Archetypal hardcore punk, the Cro-Mags thrust aside social contrivance to speak a plain truth and tell everyone else to back off, in the process helping develop the techniques and realistic, neo-Machiavellian worldview later adopted by underground bands.
flag of the United States Cro-Mags - the Age of Quarrel (1986)
Cro-Mags - Best Wishes (1989)
the Age of Quarrel

Production: Stolid basic studio with appropriate clarity.

Review: As inertia crests its apex clarity emerges in silhouette to the perspective of topography falling away beneath, in hardcore punk music an insurgent curve emerging with the Cro-Mags who introduced counterpoise riff composition that presaged death metal and a realist outlook on life through the kaleidoscopic brutality of the streets of New York, itself both a glittering testament to modernity and a rotting declension to an insidious industrial age.


1. We Gotta Know
2. World Peace
3. Show You No Mercy
4. Malfunction
5. Street Justice
6. Survival of the Streets
7. Seekers of the Truth
8. It's the Limit
9. Hard Times
10. By Myself
11. Don't Tread on Me
12. Face the Facts
13. Do Unto Others
14. Life of My Own
15. Signs of the Times
Length: 33:33

Cro-Mags - the Age of Quarrel - punk hardcore crossover 1986 Profile Records
Copyright © 1986 Profile

Casting their music in the striated liquid of distorted power chords, the Cro-Mags use minimalism to make abrupt versions of the more aggressive rock music, amplifying its intensity by increasing its focus in a polarization not unlike a laser. Yet like heavy metal, songs use introductory riffs, and while they cycle between verse-chorus riffs, they break up these patterns with rhythm and phrasal divergence in riffs, also layering drums and bass and guitar in patterns repeating in overlay at different ratios throughout the work.

The result is the unique, metal-esque sense of prismatism, where a narrative composition returns in an evolving ring, modifying itself each time in an evolution driven by the poetic structure of each song. Riffcraft takes hardcore to its final stage by using two- and three-variant endings to budget riffs of a couple chords and a rhythm, enabling the development of motif and, like metal songs, having an odd sense of poor man's counterpoint where patterns occur at different harmonic locations in inverted or repeated direction, creating a topography of sound from mutations of the same basic idea.

In their embrace of a literality that sees reality as an ambiguous good derived from the service of both positive and negative, and a rejection of the underlying dominant theory of keeping peace by suppressing unpleasant conflict, the Cro-Mags also amplified hardcore to the point where the only remaining outlet is a Viking funeral: all illusions have been rejected and raw warfare is shown as the default state of humankind, eliminating the founding idea of rock music which was to simplify music and offer it like a TV dinner to a credulous couchbound mass. Lyrics about street battle, honor among the alienated, and a distrust of the prevailing illusion in both mainstream and populist form create a cachet for this band that has since been approximated by acts as diverse as Pantera and Public Enemy.

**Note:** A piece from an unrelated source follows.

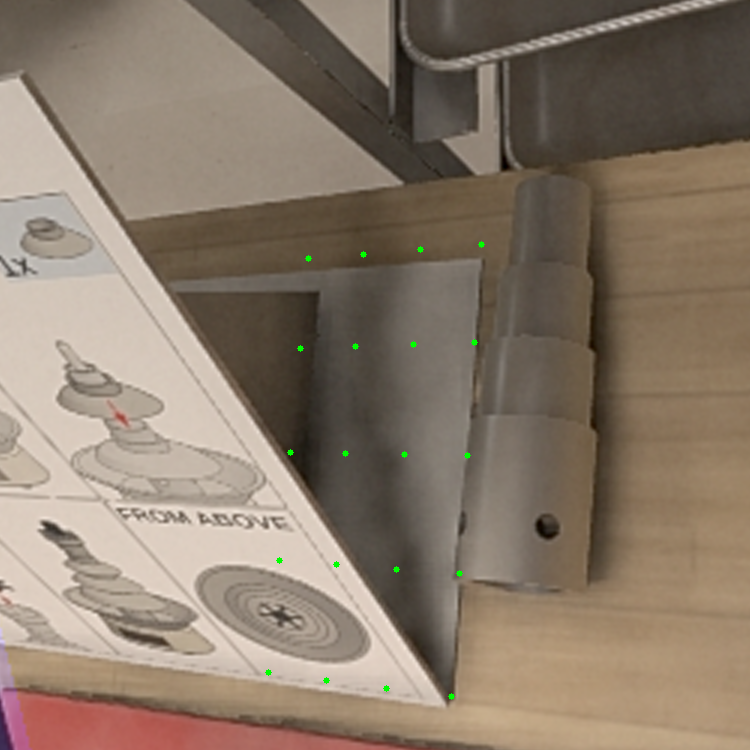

Aspects of this album show age but do not fix it at a time; first, the vocals are squirrely and vary between riot shouts and the kind of quasi-squealed, half-roared provocation that begins gang fights. Instrumentation and technique immediately got an upgrade through crossover and later death metal, to which this is very close in its tendency to make phrasal riffs (some precursors of other New York luminaries, like Incantation) and stratified texture shifting in temporal layers to reveal a topography of dynamic space implied by the sound. However, when taken as a whole, it stands above hardcore of the time and of now through its focus on the tangible as the literal as the real.


1. Death camps
2. Days of confusion
3. The only one
4. Down but not out
5. Crush the demoniac
6. Age of quarrel
Length: 25:48

Best Wishes (Profile Records, 1989)
All good things must end, and those that burn brightest last least, as they reach an apex and detonate. When that occurs yet external pressure persists an analogue must be made forgoing goals for the methods that once achieved them, plus randomness of musicians casting about for inspiration in technique, creating an amalgam of past visions ungrasped and current influences not quite internalized. The resulting salad confuses: appropriately, the Cro-Mags return with an album that has as many bits of Metallica's "Ride the Lightning" as past punk glories, including a saturation of solos, catchier choruses and smoother vocals. While the vocals on the original were annoying, now they are insincere; while the instrumentalism and musical knowledge are greater, they fill a void of momentum that limply gestures at an idea once not quite remembered in time for its creation. Avoid this album.